Avec l’impact du réchauffement climatique, le sommet de la Grande Casse est de plus en plus difficile d’accès. En été, il est même inaccessible. Les 11 et 12 juillet prochains, trois guides de haute montagne vont tenter de trouver une nouvelle voie pour l’atteindre. Si ce chemin s’avère fructueux, il permettra à tous de poursuivre l’ascension du plus haut col de Savoie.
C’est un projet auquel les professionnels de la montagne s’intéressent depuis plusieurs années. Car ils voient le plus haut sommet savoyard, la Grande Casse se métamorphoser à vue d’œil chaque année. Culminant à un peu plus de 3 855 mètres, le tracé actuel laisse les alpinistes face à des pentes de 50°. En été, l’ascension jusqu’au sommet est désormais inaccessible. Une conséquence directe d’une température en constante augmentation.
Rendre accessible le sommet tout au long de l’année
« C’est l’un des sommets les moins bien exposés et il en souffre énormément, précise Bernard Vion, figure historique des guides de Pralognan-la-Vagnoise. Exposé sud-ouest, en juin le soleil frappe alors de 10 à 22 heures. »
Il est difficile de quantifier la fréquentation totale jusqu’au sommet, mais près de 90% des ascensions sont réalisées en hiver et au printemps. Un impact sur le travail des guides. Et pour que ce célèbre sommet reste accessible tout au long de l’année, le 11 et 12 juillet prochain, trois guides vont tenter de rouvrir une ancienne voie. Non pas par le glacier lui-même, mais par une arête rocheuse, qui contourne au nord sa partie la plus escarpée. Et tenter aussi un chemin retour.
Deux passages vont être étudiés. « Nous aurons deux cordées. Chacun sera équipé d’un GPS pour garder une trace du parcours », précise Emmanuel Pellissier, le président du bureau des guides d’Albertville. Il fera partie du trio.
Une démarche encouragée et accompagnée par les politiques, dans une période où le tourisme quatre saisons en montagne est plébiscité. « C’est un sommet historique, si les conditions le permettent, il faut ouvrir cette nouvelle voie », pousse la maire de Pralognan-la-Vanoise, Martine Blanc. Et ce n’est pas le maire d’Albertville, Frédéric Burnier Framboret, également membre du syndicat des géomètres experts qui dira le contraire. Cette organisation participe également à ce projet. L’an passé, ils ont mesuré aux centimètres près le sommet. Permettant d’ajouter de nouvelles données et de le modéliser. « La montagne est à tout le monde. Donc il faut tenter pour qu’elle continue d’être accessible. »
« En montagne, il n’y a pas de risque 0 »

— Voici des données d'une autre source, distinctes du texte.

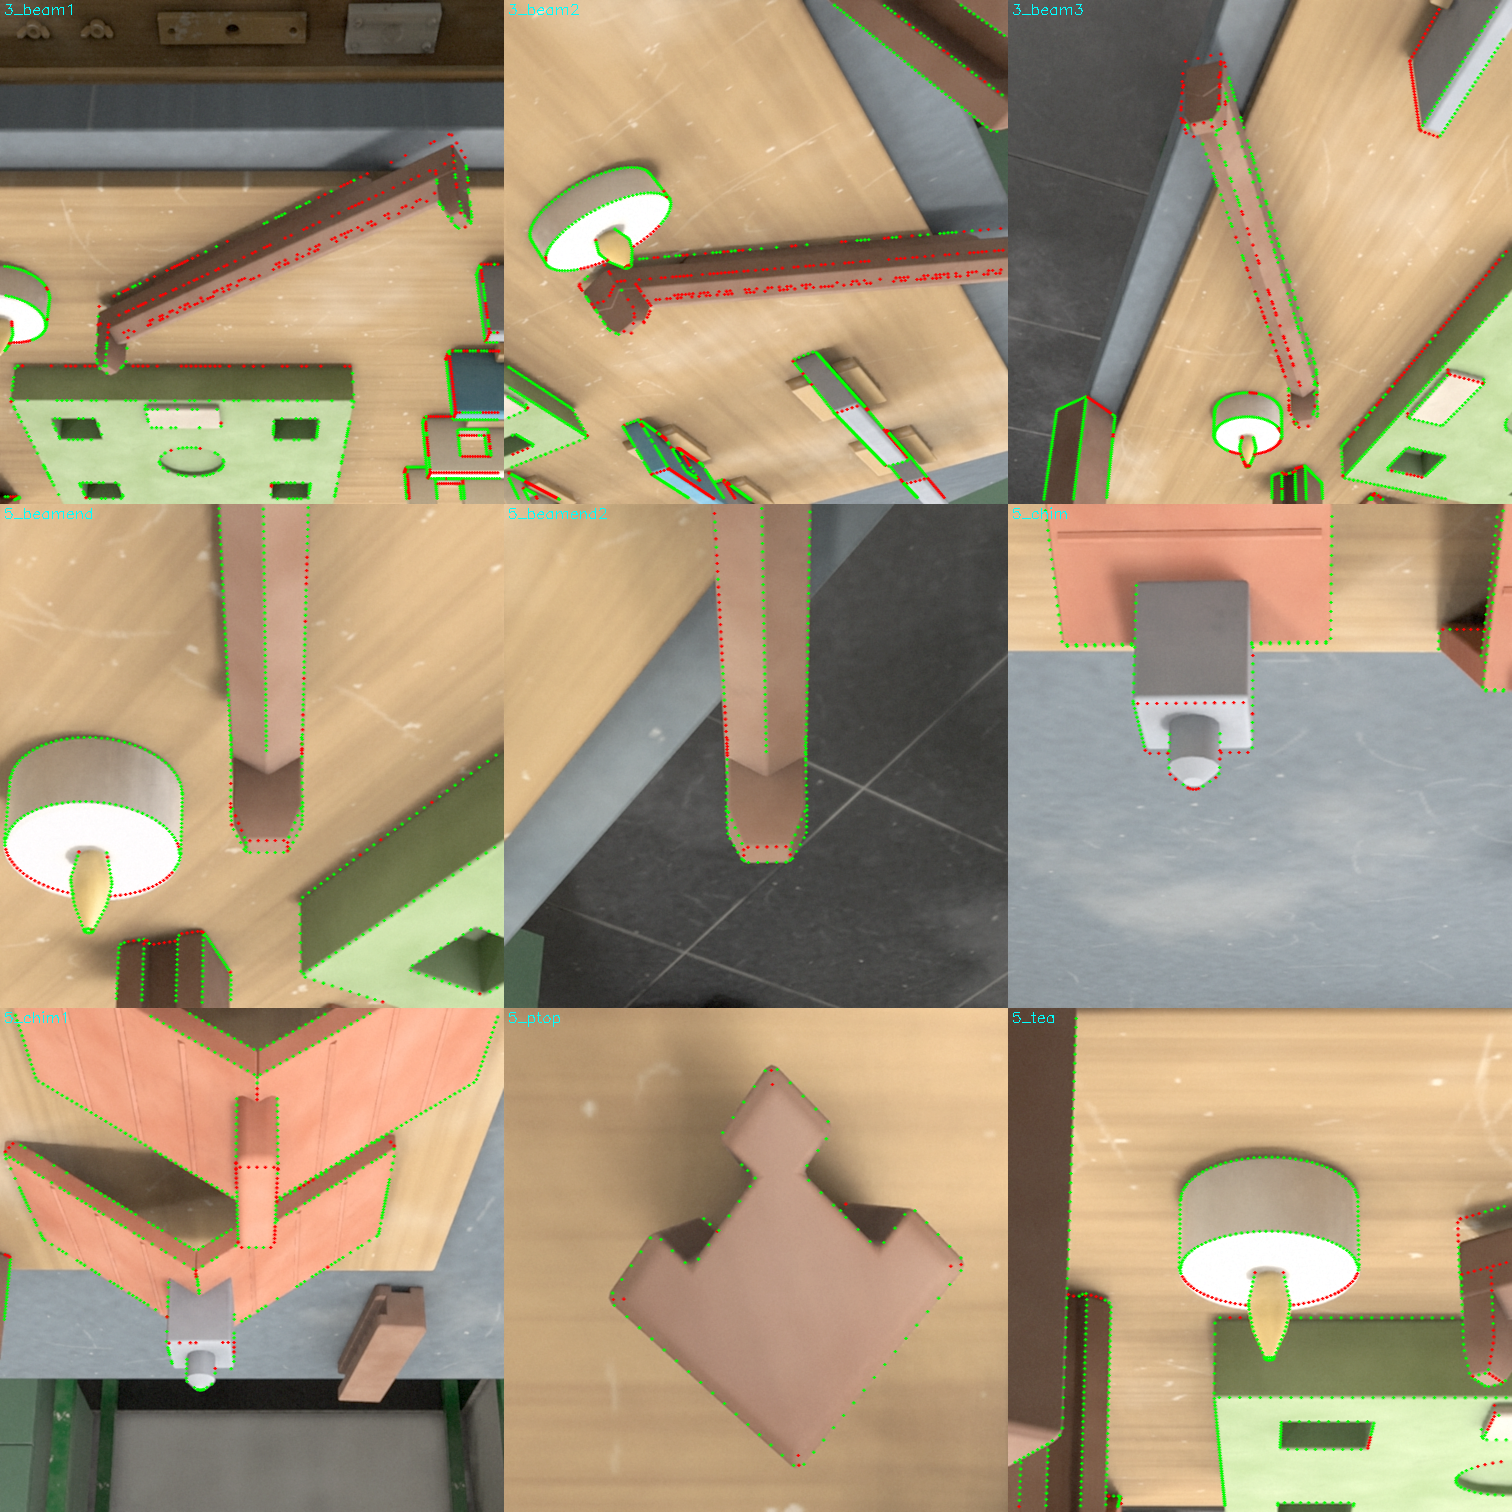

L’ouverture de cette nouvelle voie se fera donc à l’appréciation des professionnels qui donneront une cotation précise. Elle permettra de déterminer la difficulté du parcours. « En montagne, il n’y a pas de risque 0. Mais, si le risque est minime, elle pourra ouvrir », glisse Laurent Charnay, responsable du service scientifique du Parc de la Vanoise.
Pour l’heure, seulement un tiers de cette nouvelle voie a été étudié. L’an passé, Emmanuel Pellissier a pu effectuer une première reconnaissance. Expérimenté, il a déjà ouvert plusieurs voies dans le monde entier. « Il y a un côté excitant lorsque l’on est guide de découvrir de nouveaux passages plus explorés depuis longtemps. Puis cette arête me fascine », poursuit le professionnel.
Si rien n’est sûr, les guides vont tout faire pour trouver le bon trajet. Car la part d’inconnu reste importante. Et la montagne peut réserver quelques surprises.
Des personnes ont tenté de gravir le sommet en… basket
Pour que le 11 et le 12 juillet, les guides puissent monter, il faudra que les conditions météorologiques soient réunies avec un temps sec.
Aussi, la médiatisation de la nouvelle voie devrait permettre aussi de sensibiliser le grand public à la dangerosité de l’alpinisme. Certains insouciants prennent beaucoup de risques pour une simple story sur Instagram. L’été dernier, le peloton de gendarmerie de haute montagne a dû intervenir pour sauver des personnes tentant de gravir le sommet en… basket. Nécessitant une intervention de plusieurs heures en pleine nuit. « Il y a un effet réseaux sociaux. Certains après avoir vu une vidéo sur internet sont prêts à tout pour réaliser la même », souffle Emmanuel Pellissier.
En montagne, il faut faire preuve d’humilité. Que ce soit pour les amateurs ou bien pour les professionnels. « Si cette voie n’est pas assez sécurisée, il faudra renoncer », conclut sagement Bernard Vion. Et repartir au travail pour continuer de rendre accessible le plus haut sommet savoyard.